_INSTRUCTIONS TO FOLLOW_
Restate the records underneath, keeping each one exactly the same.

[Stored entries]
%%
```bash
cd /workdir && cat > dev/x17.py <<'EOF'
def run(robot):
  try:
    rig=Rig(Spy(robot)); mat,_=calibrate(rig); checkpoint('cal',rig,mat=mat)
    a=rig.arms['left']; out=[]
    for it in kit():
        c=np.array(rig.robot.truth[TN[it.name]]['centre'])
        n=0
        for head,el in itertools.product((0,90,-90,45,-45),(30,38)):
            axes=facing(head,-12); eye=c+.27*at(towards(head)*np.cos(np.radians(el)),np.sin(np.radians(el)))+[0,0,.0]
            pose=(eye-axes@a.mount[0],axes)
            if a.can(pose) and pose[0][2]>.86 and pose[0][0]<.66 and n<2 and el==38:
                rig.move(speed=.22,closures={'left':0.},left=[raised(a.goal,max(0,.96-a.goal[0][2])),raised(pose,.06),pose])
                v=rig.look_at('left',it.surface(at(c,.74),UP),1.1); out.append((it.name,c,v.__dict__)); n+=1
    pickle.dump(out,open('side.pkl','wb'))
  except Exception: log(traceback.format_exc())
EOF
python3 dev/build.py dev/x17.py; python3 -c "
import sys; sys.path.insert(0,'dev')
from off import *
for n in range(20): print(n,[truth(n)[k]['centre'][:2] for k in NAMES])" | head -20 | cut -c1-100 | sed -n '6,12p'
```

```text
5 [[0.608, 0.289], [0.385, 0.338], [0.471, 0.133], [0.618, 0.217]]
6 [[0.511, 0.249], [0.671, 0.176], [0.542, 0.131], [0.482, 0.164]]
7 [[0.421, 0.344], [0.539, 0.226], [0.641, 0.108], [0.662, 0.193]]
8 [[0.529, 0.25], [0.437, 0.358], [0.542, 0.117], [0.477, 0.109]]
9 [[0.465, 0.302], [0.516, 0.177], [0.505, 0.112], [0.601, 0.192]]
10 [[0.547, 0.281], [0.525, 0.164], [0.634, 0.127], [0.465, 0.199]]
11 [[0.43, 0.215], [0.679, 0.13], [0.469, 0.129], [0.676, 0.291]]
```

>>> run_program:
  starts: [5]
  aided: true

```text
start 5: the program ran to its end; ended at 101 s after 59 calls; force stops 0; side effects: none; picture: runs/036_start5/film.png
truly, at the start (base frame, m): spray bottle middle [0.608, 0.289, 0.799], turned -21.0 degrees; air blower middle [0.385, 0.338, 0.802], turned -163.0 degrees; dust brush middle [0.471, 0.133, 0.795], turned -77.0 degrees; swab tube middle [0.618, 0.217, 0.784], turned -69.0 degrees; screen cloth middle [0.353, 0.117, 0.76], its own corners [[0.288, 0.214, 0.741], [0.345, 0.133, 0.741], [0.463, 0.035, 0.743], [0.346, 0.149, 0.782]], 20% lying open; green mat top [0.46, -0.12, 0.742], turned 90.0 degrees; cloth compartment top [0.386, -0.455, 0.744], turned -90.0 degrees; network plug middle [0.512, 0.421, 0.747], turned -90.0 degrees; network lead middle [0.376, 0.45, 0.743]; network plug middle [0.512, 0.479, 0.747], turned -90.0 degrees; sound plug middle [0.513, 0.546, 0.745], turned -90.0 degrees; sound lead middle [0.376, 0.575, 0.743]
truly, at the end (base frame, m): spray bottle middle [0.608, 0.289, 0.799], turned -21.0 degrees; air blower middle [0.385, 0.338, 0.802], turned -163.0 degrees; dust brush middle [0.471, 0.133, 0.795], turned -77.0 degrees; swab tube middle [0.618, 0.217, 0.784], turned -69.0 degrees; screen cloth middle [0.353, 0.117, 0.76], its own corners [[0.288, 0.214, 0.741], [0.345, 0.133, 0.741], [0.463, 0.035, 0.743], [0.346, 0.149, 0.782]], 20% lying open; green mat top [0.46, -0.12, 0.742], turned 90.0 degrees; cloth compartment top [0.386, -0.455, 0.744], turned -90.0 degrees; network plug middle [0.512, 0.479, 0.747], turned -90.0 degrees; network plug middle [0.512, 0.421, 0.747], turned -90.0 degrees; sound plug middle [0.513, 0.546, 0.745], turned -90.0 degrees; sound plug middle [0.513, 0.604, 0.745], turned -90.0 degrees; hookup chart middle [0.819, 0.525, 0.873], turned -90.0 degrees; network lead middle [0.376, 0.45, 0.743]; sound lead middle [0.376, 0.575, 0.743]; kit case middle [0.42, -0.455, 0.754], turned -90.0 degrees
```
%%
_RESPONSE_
```bash
cd /workdir && cat > dev/x17.py <<'EOF'
def run(robot):
  try:
    rig=Rig(Spy(robot)); mat,_=calibrate(rig); checkpoint('cal',rig,mat=mat)
    a=rig.arms['left']; out=[]
    for it in kit():
        c=np.array(rig.robot.truth[TN[it.name]]['centre'])
        n=0
        for head,el in itertools.product((0,90,-90,45,-45),(30,38)):
            axes=facing(head,-12); eye=c+.27*at(towards(head)*np.cos(np.radians(el)),np.sin(np.radians(el)))+[0,0,.0]
            pose=(eye-axes@a.mount[0],axes)
            if a.can(pose) and pose[0][2]>.86 and pose[0][0]<.66 and n<2 and el==38:
                rig.move(speed=.22,closures={'left':0.},left=[raised(a.goal,max(0,.96-a.goal[0][2])),raised(pose,.06),pose])
                v=rig.look_at('left',it.surface(at(c,.74),UP),1.1); out.append((it.name,c,v.__dict__)); n+=1
    pickle.dump(out,open('side.pkl','wb'))
  except Exception: log(traceback.format_exc())
EOF
python3 dev/build.py dev/x17.py; python3 -c "
import sys; sys.path.insert(0,'dev')
from off import *
for n in range(20): print(n,[truth(n)[k]['centre'][:2] for k in NAMES])" | head -20 | cut -c1-100 | sed -n '6,12p'
```

```text
5 [[0.608, 0.289], [0.385, 0.338], [0.471, 0.133], [0.618, 0.217]]
6 [[0.511, 0.249], [0.671, 0.176], [0.542, 0.131], [0.482, 0.164]]
7 [[0.421, 0.344], [0.539, 0.226], [0.641, 0.108], [0.662, 0.193]]
8 [[0.529, 0.25], [0.437, 0.358], [0.542, 0.117], [0.477, 0.109]]
9 [[0.465, 0.302], [0.516, 0.177], [0.505, 0.112], [0.601, 0.192]]
10 [[0.547, 0.281], [0.525, 0.164], [0.634, 0.127], [0.465, 0.199]]
11 [[0.43, 0.215], [0.679, 0.13], [0.469, 0.129], [0.676, 0.291]]
```

>>> run_program:
  starts: [5]
  aided: true

```text
start 5: the program ran to its end; ended at 101 s after 59 calls; force stops 0; side effects: none; picture: runs/036_start5/film.png
truly, at the start (base frame, m): spray bottle middle [0.608, 0.289, 0.799], turned -21.0 degrees; air blower middle [0.385, 0.338, 0.802], turned -163.0 degrees; dust brush middle [0.471, 0.133, 0.795], turned -77.0 degrees; swab tube middle [0.618, 0.217, 0.784], turned -69.0 degrees; screen cloth middle [0.353, 0.117, 0.76], its own corners [[0.288, 0.214, 0.741], [0.345, 0.133, 0.741], [0.463, 0.035, 0.743], [0.346, 0.149, 0.782]], 20% lying open; green mat top [0.46, -0.12, 0.742], turned 90.0 degrees; cloth compartment top [0.386, -0.455, 0.744], turned -90.0 degrees; network plug middle [0.512, 0.421, 0.747], turned -90.0 degrees; network lead middle [0.376, 0.45, 0.743]; network plug middle [0.512, 0.479, 0.747], turned -90.0 degrees; sound plug middle [0.513, 0.546, 0.745], turned -90.0 degrees; sound lead middle [0.376, 0.575, 0.743]
truly, at the end (base frame, m): spray bottle middle [0.608, 0.289, 0.799], turned -21.0 degrees; air blower middle [0.385, 0.338, 0.802], turned -163.0 degrees; dust brush middle [0.471, 0.133, 0.795], turned -77.0 degrees; swab tube middle [0.618, 0.217, 0.784], turned -69.0 degrees; screen cloth middle [0.353, 0.117, 0.76], its own corners [[0.288, 0.214, 0.741], [0.345, 0.133, 0.741], [0.463, 0.035, 0.743], [0.346, 0.149, 0.782]], 20% lying open; green mat top [0.46, -0.12, 0.742], turned 90.0 degrees; cloth compartment top [0.386, -0.455, 0.744], turned -90.0 degrees; network plug middle [0.512, 0.479, 0.747], turned -90.0 degrees; network plug middle [0.512, 0.421, 0.747], turned -90.0 degrees; sound plug middle [0.513, 0.546, 0.745], turned -90.0 degrees; sound plug middle [0.513, 0.604, 0.745], turned -90.0 degrees; hookup chart middle [0.819, 0.525, 0.873], turned -90.0 degrees; network lead middle [0.376, 0.45, 0.743]; sound lead middle [0.376, 0.575, 0.743]; kit case middle [0.42, -0.455, 0.754], turned -90.0 degrees
```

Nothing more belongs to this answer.